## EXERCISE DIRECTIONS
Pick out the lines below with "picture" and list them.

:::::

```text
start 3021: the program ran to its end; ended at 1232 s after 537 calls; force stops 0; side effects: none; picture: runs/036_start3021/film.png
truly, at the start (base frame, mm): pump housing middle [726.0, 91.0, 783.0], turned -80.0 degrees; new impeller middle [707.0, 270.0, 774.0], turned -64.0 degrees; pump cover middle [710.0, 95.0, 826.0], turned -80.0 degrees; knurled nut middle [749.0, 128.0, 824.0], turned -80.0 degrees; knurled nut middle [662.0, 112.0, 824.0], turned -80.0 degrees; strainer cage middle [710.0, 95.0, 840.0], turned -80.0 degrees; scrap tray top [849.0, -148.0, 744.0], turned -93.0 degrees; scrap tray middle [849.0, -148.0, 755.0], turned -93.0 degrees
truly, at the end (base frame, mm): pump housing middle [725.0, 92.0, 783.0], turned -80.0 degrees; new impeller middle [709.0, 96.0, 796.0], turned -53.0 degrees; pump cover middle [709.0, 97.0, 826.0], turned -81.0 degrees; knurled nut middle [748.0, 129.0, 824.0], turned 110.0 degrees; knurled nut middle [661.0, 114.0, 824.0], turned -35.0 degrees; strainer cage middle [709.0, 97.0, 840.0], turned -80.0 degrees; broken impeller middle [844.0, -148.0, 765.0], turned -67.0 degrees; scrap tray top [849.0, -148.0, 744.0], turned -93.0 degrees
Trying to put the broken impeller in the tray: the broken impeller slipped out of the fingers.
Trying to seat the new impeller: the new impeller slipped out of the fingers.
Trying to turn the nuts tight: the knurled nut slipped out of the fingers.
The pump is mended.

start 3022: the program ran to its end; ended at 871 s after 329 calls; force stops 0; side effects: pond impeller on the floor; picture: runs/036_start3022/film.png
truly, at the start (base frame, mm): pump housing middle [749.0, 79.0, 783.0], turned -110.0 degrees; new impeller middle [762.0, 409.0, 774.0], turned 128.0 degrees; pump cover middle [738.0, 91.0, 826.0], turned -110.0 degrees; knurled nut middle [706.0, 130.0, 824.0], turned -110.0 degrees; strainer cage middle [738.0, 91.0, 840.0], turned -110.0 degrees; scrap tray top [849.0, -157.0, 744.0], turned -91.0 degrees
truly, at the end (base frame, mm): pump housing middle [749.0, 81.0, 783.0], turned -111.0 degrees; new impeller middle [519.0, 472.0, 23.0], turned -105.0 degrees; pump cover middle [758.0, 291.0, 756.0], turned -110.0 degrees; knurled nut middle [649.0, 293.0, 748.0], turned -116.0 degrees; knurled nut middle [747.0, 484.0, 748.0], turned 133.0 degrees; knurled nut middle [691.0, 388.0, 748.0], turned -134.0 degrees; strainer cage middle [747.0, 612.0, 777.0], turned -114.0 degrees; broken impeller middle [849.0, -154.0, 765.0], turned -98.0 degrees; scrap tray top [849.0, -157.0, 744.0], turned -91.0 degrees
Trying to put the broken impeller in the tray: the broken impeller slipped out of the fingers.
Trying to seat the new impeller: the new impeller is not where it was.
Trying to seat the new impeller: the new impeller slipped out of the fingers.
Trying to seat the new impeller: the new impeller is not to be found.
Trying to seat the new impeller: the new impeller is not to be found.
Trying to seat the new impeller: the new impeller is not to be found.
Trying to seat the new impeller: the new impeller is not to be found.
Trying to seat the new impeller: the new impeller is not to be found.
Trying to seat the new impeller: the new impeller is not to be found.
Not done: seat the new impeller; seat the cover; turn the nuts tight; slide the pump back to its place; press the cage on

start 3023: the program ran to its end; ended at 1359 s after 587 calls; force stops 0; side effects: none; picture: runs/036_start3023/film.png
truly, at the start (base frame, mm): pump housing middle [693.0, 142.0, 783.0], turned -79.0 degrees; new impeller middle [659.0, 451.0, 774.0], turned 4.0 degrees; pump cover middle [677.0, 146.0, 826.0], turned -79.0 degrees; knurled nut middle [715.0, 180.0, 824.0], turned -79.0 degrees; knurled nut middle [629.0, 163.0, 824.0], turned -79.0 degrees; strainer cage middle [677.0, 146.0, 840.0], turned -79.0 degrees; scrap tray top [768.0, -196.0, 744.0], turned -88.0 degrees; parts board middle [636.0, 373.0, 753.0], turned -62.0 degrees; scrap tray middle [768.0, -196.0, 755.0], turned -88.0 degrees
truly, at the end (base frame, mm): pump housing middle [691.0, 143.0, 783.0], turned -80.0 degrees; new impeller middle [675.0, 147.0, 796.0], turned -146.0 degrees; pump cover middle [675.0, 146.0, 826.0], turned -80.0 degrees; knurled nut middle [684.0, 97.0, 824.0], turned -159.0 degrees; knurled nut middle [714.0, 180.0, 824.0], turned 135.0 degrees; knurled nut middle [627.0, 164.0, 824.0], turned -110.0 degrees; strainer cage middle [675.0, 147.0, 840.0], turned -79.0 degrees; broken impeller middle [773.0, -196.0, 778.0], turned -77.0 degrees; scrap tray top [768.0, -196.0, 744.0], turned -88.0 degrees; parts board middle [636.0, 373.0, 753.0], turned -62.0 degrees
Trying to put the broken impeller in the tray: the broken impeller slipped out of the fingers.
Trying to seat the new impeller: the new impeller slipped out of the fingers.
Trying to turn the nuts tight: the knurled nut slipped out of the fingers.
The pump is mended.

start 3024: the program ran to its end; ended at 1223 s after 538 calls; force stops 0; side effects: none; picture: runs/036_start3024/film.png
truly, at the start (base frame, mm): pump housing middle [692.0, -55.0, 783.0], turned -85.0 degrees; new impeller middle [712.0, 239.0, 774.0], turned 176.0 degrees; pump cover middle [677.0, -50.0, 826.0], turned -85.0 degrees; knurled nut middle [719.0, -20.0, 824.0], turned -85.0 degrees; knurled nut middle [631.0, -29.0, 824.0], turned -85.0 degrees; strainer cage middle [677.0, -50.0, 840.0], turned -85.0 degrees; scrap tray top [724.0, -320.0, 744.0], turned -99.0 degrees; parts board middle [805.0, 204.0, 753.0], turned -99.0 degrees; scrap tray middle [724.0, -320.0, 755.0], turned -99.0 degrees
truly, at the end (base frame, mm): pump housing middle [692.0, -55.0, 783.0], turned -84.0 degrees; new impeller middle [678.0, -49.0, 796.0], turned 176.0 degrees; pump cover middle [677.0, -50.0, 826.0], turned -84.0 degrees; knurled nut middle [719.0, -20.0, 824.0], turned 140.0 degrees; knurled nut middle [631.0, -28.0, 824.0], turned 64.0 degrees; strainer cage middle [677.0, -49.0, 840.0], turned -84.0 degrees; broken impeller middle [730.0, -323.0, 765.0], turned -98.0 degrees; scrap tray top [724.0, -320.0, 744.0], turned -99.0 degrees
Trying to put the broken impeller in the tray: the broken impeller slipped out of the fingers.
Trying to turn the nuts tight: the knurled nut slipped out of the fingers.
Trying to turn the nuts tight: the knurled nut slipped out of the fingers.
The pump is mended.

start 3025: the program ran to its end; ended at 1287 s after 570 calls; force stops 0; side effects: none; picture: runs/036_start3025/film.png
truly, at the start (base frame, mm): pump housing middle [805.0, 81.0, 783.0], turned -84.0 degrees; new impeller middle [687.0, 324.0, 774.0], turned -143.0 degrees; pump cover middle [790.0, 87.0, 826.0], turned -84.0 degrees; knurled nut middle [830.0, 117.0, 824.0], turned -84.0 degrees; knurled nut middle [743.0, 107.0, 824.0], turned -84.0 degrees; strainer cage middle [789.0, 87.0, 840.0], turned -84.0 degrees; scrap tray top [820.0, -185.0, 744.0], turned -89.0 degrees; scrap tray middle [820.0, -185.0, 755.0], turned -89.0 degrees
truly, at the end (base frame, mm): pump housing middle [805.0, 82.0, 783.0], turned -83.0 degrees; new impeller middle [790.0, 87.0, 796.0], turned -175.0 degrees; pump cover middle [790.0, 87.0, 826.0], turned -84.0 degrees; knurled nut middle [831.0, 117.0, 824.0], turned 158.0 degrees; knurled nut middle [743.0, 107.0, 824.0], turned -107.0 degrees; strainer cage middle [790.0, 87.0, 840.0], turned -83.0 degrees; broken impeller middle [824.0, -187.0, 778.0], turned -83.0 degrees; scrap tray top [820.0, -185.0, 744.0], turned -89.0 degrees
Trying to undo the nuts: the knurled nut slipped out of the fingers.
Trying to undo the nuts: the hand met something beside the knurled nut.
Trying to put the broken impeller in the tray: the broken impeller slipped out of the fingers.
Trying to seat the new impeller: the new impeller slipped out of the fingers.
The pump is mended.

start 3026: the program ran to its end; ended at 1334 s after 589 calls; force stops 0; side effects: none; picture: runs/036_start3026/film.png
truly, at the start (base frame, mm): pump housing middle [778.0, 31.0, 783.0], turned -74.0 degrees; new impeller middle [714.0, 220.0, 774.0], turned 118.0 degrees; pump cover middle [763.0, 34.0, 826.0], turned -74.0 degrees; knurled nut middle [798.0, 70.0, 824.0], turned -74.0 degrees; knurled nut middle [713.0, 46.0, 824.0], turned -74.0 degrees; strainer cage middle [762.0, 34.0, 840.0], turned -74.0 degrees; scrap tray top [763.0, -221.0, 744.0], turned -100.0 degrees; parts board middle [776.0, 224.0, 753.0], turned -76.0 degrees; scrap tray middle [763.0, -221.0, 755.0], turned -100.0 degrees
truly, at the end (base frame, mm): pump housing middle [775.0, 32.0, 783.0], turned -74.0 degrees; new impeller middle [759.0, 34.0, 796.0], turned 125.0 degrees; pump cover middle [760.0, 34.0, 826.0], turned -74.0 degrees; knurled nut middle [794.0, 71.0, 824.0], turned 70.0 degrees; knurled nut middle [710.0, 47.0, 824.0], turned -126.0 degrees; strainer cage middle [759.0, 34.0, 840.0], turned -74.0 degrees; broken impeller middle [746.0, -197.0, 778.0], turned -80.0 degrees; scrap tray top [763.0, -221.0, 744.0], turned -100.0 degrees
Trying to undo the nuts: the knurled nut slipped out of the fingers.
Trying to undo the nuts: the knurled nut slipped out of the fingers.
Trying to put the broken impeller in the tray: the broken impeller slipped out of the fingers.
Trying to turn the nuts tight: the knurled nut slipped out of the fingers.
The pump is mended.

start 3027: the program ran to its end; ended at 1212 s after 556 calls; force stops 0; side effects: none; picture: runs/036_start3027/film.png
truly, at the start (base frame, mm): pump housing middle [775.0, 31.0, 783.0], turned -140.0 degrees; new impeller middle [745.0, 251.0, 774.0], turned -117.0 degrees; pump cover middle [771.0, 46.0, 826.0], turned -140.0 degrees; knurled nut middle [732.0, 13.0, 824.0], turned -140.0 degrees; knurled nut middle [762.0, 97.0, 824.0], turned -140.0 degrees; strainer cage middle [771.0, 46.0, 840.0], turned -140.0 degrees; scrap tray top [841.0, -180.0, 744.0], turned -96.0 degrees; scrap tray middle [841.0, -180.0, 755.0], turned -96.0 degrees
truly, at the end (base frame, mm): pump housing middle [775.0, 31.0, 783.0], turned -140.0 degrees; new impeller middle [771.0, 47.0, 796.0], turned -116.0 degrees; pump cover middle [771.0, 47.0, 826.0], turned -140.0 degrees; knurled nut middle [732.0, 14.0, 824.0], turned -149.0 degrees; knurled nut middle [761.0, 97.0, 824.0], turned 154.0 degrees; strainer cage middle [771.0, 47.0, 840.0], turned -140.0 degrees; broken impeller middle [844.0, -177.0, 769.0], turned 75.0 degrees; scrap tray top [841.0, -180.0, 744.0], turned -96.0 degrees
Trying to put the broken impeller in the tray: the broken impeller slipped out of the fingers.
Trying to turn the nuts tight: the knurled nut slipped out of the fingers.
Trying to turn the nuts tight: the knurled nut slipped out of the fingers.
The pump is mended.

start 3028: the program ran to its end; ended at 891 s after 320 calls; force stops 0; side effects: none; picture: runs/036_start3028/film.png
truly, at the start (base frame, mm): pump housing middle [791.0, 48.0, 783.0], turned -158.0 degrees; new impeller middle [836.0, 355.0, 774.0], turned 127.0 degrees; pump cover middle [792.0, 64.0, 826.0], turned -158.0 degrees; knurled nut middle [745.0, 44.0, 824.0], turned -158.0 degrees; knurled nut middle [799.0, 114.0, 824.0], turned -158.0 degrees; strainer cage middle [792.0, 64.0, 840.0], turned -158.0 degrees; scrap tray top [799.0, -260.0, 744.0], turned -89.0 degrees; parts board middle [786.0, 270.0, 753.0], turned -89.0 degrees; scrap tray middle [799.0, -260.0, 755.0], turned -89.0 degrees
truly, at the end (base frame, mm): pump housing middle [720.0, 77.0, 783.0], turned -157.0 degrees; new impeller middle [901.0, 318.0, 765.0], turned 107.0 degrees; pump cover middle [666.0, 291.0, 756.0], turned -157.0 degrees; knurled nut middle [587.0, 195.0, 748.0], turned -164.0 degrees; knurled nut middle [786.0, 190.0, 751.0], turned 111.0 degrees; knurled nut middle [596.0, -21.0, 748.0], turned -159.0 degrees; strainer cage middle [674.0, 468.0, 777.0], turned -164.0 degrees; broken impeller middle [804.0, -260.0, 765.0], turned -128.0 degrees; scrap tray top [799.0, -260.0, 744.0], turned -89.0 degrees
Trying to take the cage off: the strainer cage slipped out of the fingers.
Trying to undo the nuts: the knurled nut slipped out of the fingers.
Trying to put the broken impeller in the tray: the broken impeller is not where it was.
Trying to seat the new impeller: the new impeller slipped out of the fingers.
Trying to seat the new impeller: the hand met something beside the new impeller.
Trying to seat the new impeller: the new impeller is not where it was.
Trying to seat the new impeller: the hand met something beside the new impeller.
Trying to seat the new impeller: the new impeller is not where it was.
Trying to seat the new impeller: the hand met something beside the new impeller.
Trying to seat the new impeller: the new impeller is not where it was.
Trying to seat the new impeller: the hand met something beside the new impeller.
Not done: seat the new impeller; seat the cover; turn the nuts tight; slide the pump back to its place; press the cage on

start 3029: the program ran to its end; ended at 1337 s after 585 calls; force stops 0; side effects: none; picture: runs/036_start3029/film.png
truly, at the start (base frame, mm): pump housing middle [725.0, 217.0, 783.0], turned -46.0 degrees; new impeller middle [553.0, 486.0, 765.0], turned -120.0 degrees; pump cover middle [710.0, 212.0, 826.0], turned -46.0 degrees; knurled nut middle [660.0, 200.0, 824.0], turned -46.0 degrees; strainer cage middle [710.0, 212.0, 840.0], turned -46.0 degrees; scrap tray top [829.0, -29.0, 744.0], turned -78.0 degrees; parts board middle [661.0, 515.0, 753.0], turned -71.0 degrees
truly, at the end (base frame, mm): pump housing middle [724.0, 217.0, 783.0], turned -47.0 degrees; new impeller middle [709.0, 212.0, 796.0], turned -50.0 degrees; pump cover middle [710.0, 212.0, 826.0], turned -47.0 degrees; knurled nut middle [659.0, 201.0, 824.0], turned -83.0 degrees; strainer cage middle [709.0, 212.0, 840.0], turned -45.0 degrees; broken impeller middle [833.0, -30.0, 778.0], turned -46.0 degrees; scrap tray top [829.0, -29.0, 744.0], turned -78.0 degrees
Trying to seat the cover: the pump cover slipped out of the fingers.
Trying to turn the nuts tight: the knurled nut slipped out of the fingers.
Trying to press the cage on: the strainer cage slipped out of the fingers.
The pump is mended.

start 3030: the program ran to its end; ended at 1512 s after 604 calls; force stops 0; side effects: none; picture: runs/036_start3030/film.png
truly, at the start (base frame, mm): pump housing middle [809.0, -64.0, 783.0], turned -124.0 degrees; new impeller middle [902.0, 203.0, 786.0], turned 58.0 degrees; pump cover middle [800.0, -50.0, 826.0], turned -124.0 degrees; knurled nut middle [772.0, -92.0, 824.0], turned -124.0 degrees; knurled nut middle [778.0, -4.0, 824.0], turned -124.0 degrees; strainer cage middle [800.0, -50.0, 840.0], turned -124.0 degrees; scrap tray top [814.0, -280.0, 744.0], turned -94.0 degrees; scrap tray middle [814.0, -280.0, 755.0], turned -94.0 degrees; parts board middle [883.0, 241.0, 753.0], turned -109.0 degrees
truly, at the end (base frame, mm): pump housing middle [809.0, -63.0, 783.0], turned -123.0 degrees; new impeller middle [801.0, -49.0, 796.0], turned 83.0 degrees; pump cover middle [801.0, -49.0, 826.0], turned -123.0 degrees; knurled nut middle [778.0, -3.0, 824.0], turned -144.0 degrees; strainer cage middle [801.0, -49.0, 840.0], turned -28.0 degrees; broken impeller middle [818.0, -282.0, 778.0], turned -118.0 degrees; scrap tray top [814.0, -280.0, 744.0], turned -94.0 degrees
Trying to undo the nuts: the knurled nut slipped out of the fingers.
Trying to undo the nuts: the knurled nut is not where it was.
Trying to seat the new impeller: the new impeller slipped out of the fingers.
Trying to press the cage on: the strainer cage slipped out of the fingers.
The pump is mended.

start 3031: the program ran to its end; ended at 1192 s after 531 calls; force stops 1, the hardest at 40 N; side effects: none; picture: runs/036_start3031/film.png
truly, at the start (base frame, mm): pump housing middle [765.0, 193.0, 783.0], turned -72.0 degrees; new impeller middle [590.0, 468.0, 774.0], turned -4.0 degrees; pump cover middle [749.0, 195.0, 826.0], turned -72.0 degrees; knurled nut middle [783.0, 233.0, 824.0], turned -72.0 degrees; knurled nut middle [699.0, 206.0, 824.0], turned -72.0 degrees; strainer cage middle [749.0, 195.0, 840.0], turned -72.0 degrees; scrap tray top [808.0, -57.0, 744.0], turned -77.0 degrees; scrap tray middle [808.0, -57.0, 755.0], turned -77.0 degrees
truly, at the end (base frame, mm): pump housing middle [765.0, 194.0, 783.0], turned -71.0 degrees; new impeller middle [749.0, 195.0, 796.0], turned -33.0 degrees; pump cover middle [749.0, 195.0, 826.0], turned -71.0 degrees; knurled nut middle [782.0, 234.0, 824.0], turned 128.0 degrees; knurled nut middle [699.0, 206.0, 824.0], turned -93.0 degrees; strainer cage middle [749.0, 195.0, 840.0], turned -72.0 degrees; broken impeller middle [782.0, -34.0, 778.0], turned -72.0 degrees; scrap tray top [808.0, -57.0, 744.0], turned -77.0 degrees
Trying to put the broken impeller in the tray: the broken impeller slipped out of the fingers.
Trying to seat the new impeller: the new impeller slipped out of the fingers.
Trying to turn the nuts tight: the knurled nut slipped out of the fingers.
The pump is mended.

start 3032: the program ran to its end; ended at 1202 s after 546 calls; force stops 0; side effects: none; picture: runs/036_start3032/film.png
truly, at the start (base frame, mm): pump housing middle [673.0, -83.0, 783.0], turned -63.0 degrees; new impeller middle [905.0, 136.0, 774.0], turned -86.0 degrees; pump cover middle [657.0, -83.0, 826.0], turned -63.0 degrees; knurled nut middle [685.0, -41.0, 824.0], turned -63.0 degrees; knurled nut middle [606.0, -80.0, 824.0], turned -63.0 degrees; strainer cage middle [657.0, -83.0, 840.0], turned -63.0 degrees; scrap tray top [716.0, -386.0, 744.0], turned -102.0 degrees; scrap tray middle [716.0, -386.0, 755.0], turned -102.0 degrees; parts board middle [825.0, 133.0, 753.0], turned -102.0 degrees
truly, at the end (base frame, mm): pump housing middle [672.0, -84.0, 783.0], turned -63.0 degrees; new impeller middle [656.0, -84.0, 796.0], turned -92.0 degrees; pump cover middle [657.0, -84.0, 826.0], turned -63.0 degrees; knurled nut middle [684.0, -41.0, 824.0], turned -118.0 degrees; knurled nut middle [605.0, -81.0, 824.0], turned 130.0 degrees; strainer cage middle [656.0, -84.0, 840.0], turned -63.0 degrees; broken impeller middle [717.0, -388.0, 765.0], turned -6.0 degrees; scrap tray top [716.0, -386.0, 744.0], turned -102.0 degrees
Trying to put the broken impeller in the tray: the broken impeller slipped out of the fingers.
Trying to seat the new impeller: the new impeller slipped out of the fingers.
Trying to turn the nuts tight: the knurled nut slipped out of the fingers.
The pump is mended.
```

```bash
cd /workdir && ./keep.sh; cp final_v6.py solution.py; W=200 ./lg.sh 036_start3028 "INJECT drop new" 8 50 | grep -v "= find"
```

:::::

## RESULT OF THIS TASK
start 3021: the program ran to its end; ended at 1232 s after 537 calls; force stops 0; side effects: none; picture: runs/036_start3021/film.png
start 3022: the program ran to its end; ended at 871 s after 329 calls; force stops 0; side effects: pond impeller on the floor; picture: runs/036_start3022/film.png
start 3023: the program ran to its end; ended at 1359 s after 587 calls; force stops 0; side effects: none; picture: runs/036_start3023/film.png
start 3024: the program ran to its end; ended at 1223 s after 538 calls; force stops 0; side effects: none; picture: runs/036_start3024/film.png
start 3025: the program ran to its end; ended at 1287 s after 570 calls; force stops 0; side effects: none; picture: runs/036_start3025/film.png
start 3026: the program ran to its end; ended at 1334 s after 589 calls; force stops 0; side effects: none; picture: runs/036_start3026/film.png
start 3027: the program ran to its end; ended at 1212 s after 556 calls; force stops 0; side effects: none; picture: runs/036_start3027/film.png
start 3028: the program ran to its end; ended at 891 s after 320 calls; force stops 0; side effects: none; picture: runs/036_start3028/film.png
start 3029: the program ran to its end; ended at 1337 s after 585 calls; force stops 0; side effects: none; picture: runs/036_start3029/film.png
start 3030: the program ran to its end; ended at 1512 s after 604 calls; force stops 0; side effects: none; picture: runs/036_start3030/film.png
start 3031: the program ran to its end; ended at 1192 s after 531 calls; force stops 1, the hardest at 40 N; side effects: none; picture: runs/036_start3031/film.png
start 3032: the program ran to its end; ended at 1202 s after 546 calls; force stops 0; side effects: none; picture: runs/036_start3032/film.png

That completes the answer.